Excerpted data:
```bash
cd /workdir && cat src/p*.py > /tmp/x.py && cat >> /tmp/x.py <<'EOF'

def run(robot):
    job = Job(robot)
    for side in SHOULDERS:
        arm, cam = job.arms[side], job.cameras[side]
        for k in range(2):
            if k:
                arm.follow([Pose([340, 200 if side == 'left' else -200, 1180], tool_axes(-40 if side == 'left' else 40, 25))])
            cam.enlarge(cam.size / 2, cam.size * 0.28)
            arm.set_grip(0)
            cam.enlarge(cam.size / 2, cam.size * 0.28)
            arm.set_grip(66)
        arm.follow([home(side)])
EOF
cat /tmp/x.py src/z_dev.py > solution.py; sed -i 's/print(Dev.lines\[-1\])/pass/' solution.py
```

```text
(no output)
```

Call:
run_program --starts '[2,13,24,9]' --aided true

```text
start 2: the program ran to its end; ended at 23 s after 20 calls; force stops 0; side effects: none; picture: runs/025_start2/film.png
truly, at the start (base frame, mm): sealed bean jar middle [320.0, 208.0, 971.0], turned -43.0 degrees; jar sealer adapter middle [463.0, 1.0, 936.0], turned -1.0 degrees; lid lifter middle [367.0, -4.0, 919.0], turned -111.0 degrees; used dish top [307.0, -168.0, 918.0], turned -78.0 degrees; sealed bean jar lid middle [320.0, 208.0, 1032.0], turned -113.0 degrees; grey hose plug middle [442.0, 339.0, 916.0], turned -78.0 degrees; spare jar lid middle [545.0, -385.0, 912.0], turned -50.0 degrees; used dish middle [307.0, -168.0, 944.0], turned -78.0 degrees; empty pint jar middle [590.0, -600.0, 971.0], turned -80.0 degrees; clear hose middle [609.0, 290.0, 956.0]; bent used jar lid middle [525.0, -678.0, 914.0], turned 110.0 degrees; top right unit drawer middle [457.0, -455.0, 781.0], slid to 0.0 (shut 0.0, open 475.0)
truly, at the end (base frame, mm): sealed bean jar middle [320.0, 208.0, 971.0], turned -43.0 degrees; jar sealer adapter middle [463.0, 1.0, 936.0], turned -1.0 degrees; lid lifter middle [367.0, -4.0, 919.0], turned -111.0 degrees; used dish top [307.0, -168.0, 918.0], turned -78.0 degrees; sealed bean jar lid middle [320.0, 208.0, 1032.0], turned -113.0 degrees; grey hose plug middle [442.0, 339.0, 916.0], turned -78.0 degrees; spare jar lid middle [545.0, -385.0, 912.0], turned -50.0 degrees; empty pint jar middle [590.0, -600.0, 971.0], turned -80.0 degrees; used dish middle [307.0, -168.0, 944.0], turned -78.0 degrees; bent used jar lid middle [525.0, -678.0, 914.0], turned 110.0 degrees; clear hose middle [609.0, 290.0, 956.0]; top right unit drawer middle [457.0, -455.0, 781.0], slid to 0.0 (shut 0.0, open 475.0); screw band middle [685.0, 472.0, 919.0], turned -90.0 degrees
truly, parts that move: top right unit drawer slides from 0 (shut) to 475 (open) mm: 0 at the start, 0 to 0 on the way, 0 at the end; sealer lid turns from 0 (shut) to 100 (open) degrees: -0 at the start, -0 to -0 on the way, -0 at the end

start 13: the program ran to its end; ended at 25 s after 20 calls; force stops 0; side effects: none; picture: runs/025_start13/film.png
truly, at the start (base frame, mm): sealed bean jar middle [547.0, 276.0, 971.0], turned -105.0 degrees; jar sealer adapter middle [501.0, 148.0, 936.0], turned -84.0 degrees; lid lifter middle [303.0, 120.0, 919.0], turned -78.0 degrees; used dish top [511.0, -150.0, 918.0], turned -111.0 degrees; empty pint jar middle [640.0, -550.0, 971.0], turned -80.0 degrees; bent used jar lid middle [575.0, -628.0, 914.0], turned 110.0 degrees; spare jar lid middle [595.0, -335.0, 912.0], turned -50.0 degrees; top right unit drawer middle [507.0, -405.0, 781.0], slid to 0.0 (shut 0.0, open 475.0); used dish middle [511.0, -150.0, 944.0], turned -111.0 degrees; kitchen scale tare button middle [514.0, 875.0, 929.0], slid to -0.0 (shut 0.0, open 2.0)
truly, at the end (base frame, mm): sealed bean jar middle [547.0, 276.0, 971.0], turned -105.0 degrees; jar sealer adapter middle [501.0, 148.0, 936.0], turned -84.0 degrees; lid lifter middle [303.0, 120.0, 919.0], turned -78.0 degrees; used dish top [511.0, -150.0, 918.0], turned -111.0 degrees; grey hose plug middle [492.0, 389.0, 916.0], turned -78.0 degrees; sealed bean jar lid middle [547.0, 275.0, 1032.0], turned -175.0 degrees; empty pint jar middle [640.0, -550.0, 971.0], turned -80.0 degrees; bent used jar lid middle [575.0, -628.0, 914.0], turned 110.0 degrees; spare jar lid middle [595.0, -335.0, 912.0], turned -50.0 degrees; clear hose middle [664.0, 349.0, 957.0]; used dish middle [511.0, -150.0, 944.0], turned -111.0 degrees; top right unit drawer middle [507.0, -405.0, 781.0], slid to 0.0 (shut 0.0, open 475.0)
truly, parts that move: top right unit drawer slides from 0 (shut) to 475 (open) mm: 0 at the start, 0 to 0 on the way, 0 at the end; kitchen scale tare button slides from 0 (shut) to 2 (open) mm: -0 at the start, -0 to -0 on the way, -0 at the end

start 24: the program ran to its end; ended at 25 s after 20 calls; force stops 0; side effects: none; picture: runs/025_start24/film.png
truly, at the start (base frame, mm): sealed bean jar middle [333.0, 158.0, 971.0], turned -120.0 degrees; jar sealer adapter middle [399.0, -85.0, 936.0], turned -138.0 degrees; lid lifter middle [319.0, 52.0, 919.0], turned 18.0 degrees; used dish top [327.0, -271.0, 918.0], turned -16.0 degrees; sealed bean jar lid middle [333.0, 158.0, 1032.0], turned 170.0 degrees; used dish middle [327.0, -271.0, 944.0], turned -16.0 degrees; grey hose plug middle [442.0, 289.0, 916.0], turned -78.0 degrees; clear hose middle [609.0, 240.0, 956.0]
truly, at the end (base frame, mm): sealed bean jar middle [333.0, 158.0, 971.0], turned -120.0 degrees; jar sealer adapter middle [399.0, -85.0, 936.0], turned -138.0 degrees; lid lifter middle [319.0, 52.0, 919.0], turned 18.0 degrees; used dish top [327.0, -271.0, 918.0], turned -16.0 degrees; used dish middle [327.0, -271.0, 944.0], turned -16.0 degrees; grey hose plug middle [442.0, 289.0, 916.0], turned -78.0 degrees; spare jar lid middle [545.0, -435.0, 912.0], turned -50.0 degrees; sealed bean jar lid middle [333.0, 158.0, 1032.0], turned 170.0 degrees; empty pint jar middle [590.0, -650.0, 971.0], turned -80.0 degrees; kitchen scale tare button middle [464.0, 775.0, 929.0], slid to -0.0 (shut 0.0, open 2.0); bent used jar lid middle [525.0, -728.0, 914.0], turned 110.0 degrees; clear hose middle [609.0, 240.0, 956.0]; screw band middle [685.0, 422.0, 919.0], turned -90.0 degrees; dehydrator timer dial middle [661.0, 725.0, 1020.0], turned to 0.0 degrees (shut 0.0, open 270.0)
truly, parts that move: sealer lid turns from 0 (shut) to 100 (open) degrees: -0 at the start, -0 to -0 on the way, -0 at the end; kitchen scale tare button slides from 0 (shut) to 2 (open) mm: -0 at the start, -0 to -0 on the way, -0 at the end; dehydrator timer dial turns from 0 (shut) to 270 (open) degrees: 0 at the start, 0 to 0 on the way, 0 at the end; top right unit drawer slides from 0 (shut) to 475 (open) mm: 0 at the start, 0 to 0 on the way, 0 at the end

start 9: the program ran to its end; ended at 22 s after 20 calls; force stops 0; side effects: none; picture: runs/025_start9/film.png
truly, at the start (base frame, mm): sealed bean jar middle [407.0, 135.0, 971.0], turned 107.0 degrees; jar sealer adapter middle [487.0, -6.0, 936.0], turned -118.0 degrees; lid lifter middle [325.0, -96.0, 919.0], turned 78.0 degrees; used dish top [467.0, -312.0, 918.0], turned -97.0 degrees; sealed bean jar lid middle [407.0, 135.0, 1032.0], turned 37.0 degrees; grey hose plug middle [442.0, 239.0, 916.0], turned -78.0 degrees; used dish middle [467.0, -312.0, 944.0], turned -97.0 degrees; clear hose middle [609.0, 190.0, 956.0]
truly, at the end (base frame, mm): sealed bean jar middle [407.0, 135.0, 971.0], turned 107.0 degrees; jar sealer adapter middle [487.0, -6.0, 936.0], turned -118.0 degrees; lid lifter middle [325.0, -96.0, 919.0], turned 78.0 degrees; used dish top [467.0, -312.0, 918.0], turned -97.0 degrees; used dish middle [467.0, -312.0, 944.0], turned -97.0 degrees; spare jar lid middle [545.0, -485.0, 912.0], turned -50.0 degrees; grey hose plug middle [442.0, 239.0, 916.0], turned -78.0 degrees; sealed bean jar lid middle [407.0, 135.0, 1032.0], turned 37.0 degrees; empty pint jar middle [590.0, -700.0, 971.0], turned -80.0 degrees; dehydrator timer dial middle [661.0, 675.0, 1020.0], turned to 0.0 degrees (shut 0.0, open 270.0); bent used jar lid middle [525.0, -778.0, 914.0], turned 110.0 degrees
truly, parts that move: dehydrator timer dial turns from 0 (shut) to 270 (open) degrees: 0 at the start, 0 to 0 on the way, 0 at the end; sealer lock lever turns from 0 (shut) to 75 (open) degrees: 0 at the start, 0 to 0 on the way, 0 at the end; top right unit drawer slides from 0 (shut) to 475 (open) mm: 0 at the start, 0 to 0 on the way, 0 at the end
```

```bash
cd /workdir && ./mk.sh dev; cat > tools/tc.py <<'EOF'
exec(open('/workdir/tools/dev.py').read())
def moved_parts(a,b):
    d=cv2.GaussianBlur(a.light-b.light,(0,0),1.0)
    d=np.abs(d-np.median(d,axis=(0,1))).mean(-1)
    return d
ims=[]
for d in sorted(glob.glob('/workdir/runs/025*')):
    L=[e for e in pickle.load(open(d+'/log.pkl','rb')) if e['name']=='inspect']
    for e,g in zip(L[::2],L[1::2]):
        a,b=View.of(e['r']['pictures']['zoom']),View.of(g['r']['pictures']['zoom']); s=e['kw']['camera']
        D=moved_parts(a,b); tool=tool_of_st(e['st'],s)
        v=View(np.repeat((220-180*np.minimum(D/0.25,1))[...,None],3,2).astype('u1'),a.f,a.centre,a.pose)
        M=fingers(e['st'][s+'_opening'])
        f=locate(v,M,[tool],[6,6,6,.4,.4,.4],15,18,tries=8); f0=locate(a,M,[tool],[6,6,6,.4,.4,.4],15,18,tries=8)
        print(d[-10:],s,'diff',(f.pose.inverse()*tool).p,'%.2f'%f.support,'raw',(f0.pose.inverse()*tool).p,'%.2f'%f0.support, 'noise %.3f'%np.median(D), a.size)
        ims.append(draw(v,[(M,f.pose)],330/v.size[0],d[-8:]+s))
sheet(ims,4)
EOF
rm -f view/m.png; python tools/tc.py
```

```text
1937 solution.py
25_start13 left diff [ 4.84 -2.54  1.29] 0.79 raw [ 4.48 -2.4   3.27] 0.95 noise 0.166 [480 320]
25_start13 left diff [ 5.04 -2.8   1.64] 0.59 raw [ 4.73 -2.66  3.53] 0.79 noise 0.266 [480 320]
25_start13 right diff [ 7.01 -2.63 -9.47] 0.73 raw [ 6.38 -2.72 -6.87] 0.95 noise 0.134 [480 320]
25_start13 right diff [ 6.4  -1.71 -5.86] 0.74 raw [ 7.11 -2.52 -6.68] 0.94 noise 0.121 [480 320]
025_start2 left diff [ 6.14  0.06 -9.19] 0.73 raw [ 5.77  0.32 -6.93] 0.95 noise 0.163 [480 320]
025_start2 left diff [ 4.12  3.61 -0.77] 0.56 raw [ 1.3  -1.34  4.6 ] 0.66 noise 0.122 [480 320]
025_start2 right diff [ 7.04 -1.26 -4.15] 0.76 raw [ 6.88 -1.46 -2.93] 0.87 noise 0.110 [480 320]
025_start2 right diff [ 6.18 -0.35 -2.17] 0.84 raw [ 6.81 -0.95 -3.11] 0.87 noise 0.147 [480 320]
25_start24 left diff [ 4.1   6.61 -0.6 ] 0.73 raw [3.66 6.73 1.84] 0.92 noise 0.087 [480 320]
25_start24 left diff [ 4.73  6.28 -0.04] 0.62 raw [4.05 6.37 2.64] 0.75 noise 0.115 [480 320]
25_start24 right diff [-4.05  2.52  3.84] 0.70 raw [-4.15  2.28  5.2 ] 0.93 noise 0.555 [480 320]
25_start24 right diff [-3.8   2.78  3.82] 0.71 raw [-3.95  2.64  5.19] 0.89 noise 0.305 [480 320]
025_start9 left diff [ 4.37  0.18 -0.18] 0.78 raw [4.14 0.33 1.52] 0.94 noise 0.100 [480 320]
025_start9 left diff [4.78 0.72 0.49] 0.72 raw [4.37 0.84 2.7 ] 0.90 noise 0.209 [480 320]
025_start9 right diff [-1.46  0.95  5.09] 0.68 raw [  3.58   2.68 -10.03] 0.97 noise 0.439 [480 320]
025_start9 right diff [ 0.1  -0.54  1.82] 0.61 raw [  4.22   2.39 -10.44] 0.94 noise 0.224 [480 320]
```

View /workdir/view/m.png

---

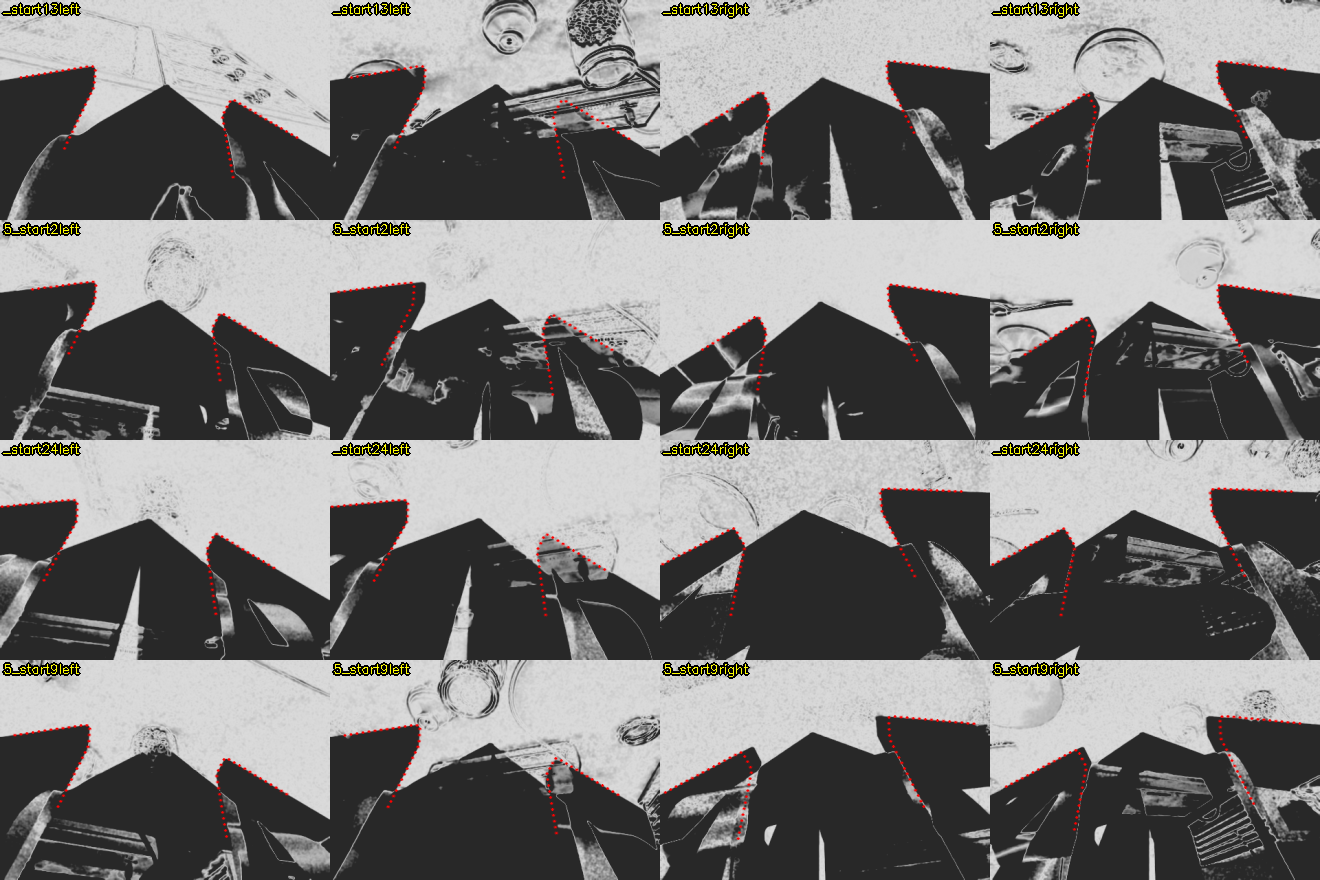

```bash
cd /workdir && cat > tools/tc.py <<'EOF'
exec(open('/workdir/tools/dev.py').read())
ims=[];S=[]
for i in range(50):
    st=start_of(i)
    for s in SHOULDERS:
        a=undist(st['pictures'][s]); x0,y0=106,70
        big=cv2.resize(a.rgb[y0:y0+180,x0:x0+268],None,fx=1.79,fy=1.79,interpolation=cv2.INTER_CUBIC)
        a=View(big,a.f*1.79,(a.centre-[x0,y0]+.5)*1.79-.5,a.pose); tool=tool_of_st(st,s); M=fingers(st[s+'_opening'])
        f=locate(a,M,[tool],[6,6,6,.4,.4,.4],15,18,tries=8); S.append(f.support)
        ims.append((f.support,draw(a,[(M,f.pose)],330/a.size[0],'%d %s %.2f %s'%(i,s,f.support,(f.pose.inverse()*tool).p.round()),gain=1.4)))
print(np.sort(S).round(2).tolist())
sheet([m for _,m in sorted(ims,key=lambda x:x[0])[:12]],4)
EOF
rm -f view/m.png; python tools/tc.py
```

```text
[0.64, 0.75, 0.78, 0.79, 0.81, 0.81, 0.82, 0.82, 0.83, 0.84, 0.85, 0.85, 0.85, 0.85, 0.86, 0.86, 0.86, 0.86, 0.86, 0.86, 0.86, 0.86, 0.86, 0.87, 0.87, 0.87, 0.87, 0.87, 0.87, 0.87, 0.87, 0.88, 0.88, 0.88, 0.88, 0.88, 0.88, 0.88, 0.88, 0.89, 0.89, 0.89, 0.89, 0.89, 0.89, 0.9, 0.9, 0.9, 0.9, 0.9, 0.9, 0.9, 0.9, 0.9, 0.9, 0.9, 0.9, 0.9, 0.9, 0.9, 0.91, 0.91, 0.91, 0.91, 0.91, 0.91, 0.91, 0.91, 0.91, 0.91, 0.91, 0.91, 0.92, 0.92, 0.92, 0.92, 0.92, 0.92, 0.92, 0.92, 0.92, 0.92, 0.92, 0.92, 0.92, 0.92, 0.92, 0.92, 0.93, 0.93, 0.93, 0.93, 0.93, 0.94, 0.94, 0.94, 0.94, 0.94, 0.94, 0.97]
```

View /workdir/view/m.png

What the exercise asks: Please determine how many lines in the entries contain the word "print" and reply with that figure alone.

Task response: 3